Saturday, February 2, 2013

A First-Person Shooter for the Chronically Ill

So, Day One and Day Two out of the way. On to Day Three of my experiment, but first, an analysis.

Think of all this terrifying looking math like you might a first-person shooter game. I've found thinking of this like a game is the surest coping mechanism. You're the shooter, you have a targeted goal, laws to follow, certain weapons and tools to help you, and some shifty little characters (namely glucose and insulin) that are sometimes friendly, sometimes dangerous. Here are the parameters:

Target blood sugar is 130mg of glucose (milligrams of sugar) per dL (deciliter) of blood (teeny tiny amounts of blood). 

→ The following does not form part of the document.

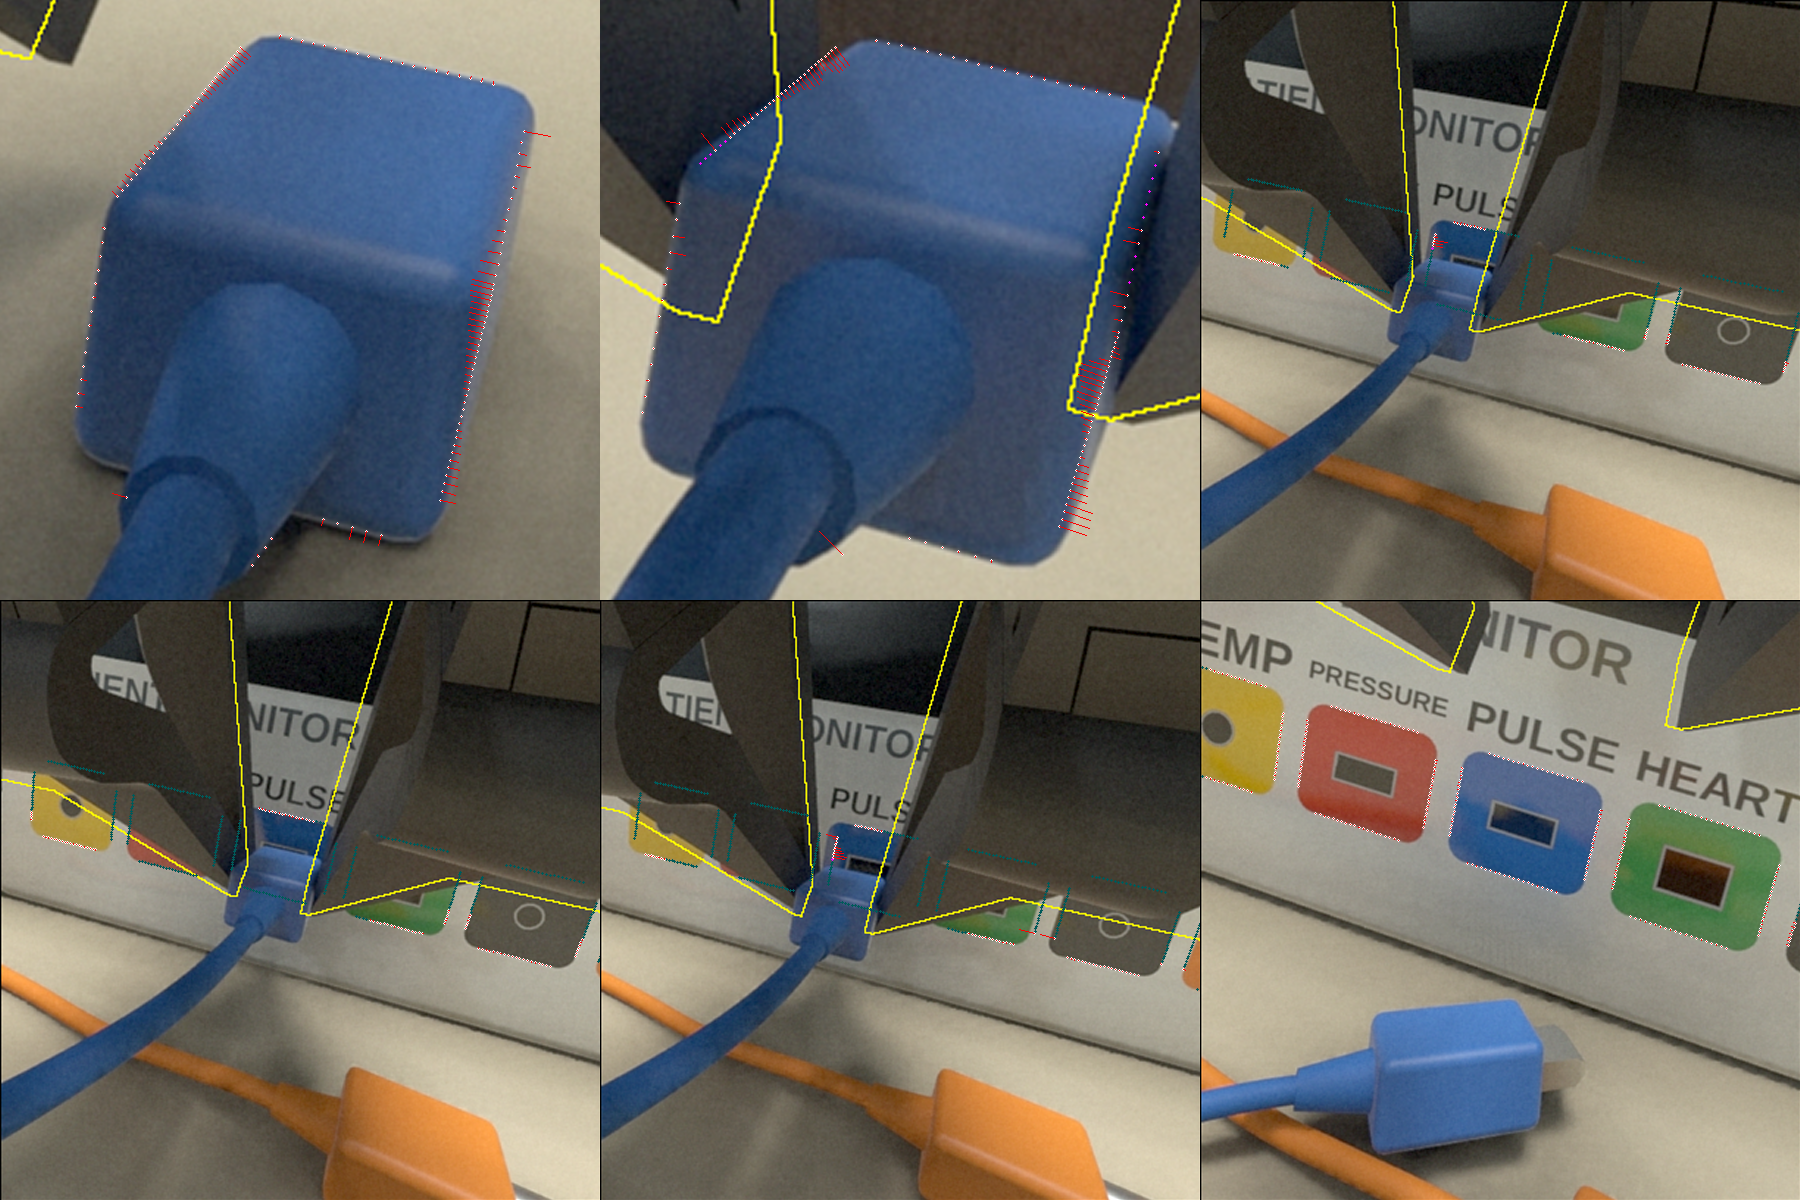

Basal Rates (the steady "drip" of insulin throughout the day measured in percentage of a unit [U]):
          3pm-4am .50U
          4am-3pm- .55U

Insulin:Carb Ratio (how much insulin I get for every gram of carbs I eat):
          12am-1230pm- 1U of insulin per 11g carbs
          1230pm-4pm- 1U of insulin per 9g carbs
          4pm-12am- 1U of insulin 8g carbs

Correction Factor (mg/dL reduction per U)
To get there, I get 1U of insulin for every 36 mg/dL over 130 mg/dL I go.
           12am-12am (doesn't vary) 36 mg/dL:1U

My game here has yielded some interesting results. On Day One, I started out high at 281mg/dL, then had fabulous sugars most of the rest of the day. Around dinner they started to creep up, to 144mg/dL, then 224mg/dL, and then crashing from 157mg/dL to 31mg/dL. And a lot of frenzied rationalization ensued.

Yesterday, Day Two, was almost exactly the opposite in terms of results. My activities stayed the same (which is to say, next to nothing, unless you count reading Vonnegut's biography as strenuous), but the sugars were on some downward spiral. 113mg/dL to 251mg/dL, then 85, 43, 76, 59, 41, 38, and so I could finally get some rest, we ended the night with 113mg/dL.

While I'm tempted to let my frustrations get the best of me and call the whole game off, I have to keep in mind that it takes three days to establish a data set and determine what the trends may be. So whatever the results are for today will be the key to it all, I believe.